Law in the Marketplace: Tips when starting up

Published: 2/3/2020 8:51:59 AM

Today, I’m resuming “Law in the Marketplace,” a business-focused column I wrote for the Monitor in the 1990s.

If you have business or tax questions you’d like me to address in this monthly column, call me at (603) 856-7172 or e-mail lawjmc@comcast.net. But please be aware that my goal with this column is not to provide legal advice. Instead, my goal is to give readers a better understanding of an often complex business landscape.

I’ll be writing this column in a Q&A format, so I’d love to hear from Monitor readers. Otherwise, I’ll be framing the column with questions I often hear from my clients.

Q: You and a friend are starting a new business in New Hampshire. What’s your advice for New Hampshire business founders?

A: In this column, I can’t give legal advice, but here are some thoughts:

■Write a business plan. You’ll be amazed at the issues you’ll discover that you’d never otherwise have foreseen.

■Pick a great name for your business. This will almost always mean the name that is best from a marketing point of view. But make sure the name you pick is legally available. To do so, visit Google, the website of the Corporation Division of the New Hampshire Secretary of State, and trademark search function of the U.S. Trademark Office. The Corporation Division’s link is sos.nh.gov/corp_div.aspx.
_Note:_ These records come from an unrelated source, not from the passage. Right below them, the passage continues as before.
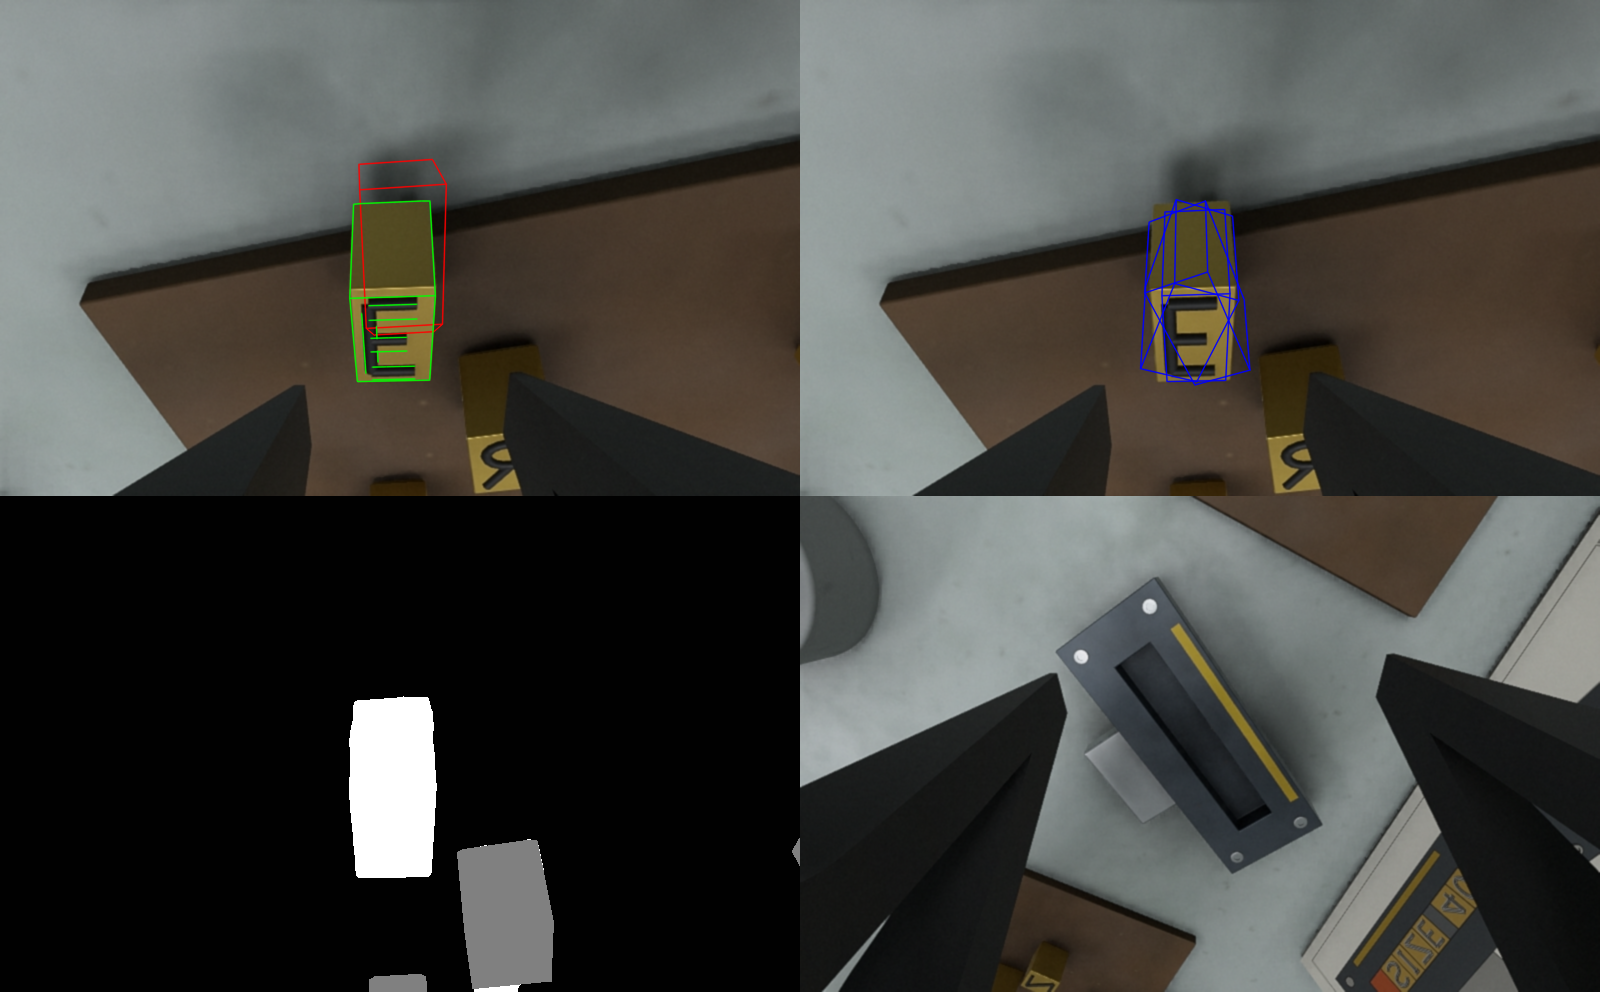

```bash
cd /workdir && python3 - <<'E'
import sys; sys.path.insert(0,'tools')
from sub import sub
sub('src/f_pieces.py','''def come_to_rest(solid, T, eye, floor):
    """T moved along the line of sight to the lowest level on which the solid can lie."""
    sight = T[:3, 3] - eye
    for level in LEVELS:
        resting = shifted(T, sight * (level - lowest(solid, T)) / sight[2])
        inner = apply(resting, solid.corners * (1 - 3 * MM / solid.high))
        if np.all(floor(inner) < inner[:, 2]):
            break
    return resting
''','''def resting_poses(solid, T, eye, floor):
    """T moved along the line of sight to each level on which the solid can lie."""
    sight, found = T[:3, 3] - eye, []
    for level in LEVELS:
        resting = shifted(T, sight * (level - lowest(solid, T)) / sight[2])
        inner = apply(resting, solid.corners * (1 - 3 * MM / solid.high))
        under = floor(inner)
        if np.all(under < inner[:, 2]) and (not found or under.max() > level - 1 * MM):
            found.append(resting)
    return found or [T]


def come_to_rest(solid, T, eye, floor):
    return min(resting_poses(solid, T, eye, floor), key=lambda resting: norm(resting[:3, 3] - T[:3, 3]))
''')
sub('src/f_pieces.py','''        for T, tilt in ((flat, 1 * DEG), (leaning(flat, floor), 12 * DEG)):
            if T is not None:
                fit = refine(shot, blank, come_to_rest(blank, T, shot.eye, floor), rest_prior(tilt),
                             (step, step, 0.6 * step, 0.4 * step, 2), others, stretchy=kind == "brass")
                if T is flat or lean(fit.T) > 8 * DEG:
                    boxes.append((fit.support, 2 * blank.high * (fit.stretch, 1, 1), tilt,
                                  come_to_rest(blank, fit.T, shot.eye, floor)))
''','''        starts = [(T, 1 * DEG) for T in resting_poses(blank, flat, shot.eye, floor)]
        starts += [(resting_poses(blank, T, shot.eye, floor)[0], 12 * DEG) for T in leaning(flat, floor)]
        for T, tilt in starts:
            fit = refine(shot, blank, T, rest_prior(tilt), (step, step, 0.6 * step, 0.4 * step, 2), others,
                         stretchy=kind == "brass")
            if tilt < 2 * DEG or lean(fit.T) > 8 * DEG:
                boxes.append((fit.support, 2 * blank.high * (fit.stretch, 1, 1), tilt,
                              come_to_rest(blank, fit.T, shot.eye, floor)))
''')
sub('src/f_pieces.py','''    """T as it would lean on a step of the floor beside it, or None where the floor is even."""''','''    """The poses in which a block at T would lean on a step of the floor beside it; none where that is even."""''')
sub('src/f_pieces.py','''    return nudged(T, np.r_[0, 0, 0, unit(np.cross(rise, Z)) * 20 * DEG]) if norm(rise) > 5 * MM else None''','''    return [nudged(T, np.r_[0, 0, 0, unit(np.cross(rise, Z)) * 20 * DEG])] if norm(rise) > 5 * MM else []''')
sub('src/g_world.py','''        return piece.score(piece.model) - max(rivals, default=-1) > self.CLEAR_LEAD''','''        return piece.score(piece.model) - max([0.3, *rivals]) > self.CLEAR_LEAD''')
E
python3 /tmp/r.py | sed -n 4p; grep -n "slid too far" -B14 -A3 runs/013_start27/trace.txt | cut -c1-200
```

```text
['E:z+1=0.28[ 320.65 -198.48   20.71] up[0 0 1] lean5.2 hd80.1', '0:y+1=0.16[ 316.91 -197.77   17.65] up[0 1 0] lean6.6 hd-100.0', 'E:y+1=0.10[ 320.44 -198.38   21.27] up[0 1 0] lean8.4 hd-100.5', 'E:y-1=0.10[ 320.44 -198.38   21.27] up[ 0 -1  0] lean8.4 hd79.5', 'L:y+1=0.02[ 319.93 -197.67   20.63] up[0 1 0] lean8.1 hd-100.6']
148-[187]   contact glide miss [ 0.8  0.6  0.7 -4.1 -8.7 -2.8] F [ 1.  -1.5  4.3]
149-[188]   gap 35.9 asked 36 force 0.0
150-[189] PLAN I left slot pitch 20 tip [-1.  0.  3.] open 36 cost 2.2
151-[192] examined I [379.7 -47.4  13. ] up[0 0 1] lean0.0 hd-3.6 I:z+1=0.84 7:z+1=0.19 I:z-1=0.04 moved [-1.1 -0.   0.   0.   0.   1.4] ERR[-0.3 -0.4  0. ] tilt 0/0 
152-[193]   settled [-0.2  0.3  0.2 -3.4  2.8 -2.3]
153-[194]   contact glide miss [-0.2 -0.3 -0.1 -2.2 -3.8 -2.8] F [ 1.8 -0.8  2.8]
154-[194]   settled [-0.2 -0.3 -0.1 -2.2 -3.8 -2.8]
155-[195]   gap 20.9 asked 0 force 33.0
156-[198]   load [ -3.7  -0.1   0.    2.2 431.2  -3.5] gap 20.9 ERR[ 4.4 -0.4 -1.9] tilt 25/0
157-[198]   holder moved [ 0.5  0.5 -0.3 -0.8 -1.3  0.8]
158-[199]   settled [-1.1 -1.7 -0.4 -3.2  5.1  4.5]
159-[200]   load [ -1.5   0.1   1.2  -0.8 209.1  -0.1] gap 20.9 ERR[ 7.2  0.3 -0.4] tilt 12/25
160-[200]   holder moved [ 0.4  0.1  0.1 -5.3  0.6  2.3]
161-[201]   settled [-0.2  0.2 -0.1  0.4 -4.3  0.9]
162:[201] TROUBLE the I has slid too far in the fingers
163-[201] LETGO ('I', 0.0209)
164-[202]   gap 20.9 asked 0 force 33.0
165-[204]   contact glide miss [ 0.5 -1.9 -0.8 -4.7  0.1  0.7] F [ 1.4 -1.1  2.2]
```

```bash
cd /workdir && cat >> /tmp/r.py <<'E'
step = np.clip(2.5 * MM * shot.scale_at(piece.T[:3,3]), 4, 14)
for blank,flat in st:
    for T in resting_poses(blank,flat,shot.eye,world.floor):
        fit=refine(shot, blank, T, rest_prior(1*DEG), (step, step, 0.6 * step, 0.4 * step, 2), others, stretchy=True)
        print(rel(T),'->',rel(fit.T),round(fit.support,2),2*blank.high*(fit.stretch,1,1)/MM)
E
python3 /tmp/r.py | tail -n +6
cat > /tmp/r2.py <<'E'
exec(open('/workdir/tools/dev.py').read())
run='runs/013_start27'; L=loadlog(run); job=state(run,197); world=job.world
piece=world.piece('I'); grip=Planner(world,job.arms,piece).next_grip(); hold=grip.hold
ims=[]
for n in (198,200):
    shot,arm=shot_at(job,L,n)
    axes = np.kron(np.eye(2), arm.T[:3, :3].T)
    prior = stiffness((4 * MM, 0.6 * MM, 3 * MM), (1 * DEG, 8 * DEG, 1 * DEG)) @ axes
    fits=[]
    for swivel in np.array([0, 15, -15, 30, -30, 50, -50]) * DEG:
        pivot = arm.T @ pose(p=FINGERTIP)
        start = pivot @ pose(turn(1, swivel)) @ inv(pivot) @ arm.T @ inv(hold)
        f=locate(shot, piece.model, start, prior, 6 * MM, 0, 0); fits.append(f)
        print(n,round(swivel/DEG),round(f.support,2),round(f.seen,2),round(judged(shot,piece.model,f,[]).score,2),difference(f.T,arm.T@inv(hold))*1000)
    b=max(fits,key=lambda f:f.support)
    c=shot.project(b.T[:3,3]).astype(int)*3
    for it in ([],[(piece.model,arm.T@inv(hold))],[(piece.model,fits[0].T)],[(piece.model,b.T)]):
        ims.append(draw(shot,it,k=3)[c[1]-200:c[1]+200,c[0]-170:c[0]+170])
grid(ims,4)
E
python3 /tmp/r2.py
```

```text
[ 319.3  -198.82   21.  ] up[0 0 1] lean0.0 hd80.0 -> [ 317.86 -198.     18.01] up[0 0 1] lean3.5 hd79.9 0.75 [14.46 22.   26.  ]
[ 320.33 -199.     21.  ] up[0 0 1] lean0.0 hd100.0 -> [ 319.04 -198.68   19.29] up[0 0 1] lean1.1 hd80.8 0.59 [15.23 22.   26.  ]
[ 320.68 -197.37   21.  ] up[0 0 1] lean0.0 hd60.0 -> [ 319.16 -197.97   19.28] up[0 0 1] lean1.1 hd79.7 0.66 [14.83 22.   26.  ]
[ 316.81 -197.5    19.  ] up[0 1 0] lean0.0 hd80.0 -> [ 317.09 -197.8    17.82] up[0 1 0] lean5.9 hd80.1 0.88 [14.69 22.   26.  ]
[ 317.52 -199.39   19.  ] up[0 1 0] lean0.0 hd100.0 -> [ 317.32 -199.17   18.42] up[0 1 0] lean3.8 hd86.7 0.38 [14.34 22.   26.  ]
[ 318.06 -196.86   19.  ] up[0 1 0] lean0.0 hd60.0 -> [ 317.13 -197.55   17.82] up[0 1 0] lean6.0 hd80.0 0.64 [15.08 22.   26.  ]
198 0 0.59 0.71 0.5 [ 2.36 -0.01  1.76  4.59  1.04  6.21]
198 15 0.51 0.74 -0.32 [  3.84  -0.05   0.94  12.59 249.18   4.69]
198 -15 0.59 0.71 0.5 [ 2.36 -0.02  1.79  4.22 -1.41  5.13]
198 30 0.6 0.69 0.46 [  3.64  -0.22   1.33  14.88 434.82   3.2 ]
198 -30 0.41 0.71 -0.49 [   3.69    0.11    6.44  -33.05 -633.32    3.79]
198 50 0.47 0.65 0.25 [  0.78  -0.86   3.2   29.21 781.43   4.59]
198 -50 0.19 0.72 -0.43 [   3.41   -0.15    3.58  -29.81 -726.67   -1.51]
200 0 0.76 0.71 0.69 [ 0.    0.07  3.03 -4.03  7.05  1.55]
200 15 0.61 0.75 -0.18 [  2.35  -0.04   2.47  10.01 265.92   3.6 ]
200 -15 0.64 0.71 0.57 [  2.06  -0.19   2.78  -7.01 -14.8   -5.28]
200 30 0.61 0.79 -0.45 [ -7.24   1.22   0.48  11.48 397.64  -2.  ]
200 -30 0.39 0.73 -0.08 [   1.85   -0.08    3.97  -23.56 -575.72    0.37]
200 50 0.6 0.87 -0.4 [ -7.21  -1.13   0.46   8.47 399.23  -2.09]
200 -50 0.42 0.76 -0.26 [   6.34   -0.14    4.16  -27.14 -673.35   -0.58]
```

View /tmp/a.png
The link to the Trademark Office is uspto.gov/trademark.

■Pick the right New Hampshire business organization form for your business. You can form it as either a partnership, a corporation or an LLC. Don’t form it as a partnership; if you do and if anyone ever makes a claim against it, your own and your friend’s personal assets will be at risk.

Both LLCs and corporations can protect you from this risk. However, corporations are more complicated and less flexible than LLCs legally, and distributions of profits from corporations to New Hampshire business owners are subject to the New Hampshire Interest and Dividends Tax. You can avoid this tax with a properly structured LLC. For all these reasons, an LLC is almost certainly the best entity for your business.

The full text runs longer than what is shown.